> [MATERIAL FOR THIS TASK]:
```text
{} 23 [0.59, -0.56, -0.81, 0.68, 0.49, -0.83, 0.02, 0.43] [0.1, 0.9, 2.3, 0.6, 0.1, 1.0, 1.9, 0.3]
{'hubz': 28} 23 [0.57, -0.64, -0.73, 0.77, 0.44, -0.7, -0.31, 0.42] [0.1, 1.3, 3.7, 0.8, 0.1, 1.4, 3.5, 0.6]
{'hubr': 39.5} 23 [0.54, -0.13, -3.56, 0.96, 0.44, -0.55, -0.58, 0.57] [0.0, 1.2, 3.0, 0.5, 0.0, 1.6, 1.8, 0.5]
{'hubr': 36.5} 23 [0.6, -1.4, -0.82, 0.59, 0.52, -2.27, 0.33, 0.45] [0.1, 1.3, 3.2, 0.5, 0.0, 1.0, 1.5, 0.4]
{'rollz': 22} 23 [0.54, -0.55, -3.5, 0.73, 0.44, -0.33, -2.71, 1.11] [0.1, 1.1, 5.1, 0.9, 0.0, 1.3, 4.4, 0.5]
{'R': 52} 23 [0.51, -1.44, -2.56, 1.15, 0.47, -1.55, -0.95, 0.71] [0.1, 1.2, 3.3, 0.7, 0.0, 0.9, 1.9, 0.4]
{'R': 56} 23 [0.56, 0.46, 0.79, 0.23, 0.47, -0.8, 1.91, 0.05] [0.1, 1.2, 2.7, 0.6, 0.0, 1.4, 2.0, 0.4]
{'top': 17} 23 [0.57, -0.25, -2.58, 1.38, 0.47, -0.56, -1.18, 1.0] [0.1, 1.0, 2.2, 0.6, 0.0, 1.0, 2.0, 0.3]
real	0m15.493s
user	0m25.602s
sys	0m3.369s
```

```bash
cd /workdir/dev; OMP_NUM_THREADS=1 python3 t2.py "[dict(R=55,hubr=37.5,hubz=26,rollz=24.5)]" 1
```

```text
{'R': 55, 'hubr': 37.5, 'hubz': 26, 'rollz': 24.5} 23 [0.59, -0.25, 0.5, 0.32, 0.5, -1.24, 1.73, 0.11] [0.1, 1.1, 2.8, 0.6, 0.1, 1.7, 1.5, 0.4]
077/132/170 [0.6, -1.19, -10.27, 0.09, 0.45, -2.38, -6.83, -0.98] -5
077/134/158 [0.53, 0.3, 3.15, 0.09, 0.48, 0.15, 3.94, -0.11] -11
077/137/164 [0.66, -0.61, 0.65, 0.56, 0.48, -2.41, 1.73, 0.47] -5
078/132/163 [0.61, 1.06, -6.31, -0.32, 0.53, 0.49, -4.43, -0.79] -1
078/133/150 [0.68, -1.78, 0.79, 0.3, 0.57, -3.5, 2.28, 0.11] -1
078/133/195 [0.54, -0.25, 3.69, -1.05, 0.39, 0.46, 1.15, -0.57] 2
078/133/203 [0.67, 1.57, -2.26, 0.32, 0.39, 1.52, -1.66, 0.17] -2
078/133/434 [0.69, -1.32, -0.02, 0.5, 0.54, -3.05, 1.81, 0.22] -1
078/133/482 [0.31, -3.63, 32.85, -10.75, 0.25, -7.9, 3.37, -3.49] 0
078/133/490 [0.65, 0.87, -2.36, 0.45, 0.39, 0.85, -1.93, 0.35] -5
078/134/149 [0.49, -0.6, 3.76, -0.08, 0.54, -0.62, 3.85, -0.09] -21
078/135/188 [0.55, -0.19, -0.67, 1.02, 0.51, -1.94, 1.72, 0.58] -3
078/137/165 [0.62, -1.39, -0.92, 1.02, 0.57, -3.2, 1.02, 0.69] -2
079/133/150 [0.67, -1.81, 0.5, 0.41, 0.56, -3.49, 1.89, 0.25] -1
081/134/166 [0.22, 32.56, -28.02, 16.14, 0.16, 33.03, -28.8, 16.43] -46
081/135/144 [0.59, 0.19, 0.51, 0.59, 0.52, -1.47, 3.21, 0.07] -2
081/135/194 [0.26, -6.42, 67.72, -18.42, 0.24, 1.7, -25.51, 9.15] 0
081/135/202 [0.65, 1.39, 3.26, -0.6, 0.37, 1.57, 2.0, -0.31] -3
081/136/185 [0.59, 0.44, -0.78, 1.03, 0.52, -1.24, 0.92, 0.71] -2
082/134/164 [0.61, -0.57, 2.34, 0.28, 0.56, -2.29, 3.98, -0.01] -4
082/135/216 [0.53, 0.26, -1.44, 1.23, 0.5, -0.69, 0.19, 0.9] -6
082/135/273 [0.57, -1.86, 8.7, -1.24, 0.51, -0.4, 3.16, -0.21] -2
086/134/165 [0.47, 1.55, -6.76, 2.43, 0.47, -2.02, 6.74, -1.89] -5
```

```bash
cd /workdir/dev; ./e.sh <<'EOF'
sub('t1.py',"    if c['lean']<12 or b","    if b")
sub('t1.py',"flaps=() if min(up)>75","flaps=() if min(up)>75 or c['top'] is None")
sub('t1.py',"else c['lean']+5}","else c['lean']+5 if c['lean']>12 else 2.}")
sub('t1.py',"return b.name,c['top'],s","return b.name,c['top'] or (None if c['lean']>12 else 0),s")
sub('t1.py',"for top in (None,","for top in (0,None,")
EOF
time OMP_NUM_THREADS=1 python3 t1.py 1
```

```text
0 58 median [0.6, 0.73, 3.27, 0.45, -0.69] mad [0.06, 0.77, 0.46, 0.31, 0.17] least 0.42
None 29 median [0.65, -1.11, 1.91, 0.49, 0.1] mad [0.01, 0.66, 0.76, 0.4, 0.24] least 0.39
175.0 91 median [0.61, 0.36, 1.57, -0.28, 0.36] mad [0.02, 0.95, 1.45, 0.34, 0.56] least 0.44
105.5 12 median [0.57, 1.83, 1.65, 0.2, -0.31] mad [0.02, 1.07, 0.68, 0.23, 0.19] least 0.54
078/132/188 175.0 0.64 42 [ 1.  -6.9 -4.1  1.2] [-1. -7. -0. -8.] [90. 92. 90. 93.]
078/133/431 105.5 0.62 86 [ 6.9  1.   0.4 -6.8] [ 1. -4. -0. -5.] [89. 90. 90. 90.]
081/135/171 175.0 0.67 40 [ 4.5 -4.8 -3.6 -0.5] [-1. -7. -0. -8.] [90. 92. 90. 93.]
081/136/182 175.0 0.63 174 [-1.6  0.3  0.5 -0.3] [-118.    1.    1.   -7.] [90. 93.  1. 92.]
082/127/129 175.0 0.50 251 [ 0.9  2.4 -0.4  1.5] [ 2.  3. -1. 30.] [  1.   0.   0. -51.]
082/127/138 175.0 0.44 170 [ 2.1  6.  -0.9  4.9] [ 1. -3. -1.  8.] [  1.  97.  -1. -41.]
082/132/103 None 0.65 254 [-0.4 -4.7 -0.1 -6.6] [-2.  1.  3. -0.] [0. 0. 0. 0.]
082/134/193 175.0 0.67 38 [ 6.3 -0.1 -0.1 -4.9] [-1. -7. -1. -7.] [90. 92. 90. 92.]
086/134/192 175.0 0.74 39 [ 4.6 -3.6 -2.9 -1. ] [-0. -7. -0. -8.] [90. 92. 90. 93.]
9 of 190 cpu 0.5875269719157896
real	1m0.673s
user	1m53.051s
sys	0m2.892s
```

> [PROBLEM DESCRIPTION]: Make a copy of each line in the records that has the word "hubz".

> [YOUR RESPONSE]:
{'hubz': 28} 23 [0.57, -0.64, -0.73, 0.77, 0.44, -0.7, -0.31, 0.42] [0.1, 1.3, 3.7, 0.8, 0.1, 1.4, 3.5, 0.6]
cd /workdir/dev; OMP_NUM_THREADS=1 python3 t2.py "[dict(R=55,hubr=37.5,hubz=26,rollz=24.5)]" 1
{'R': 55, 'hubr': 37.5, 'hubz': 26, 'rollz': 24.5} 23 [0.59, -0.25, 0.5, 0.32, 0.5, -1.24, 1.73, 0.11] [0.1, 1.1, 2.8, 0.6, 0.1, 1.7, 1.5, 0.4]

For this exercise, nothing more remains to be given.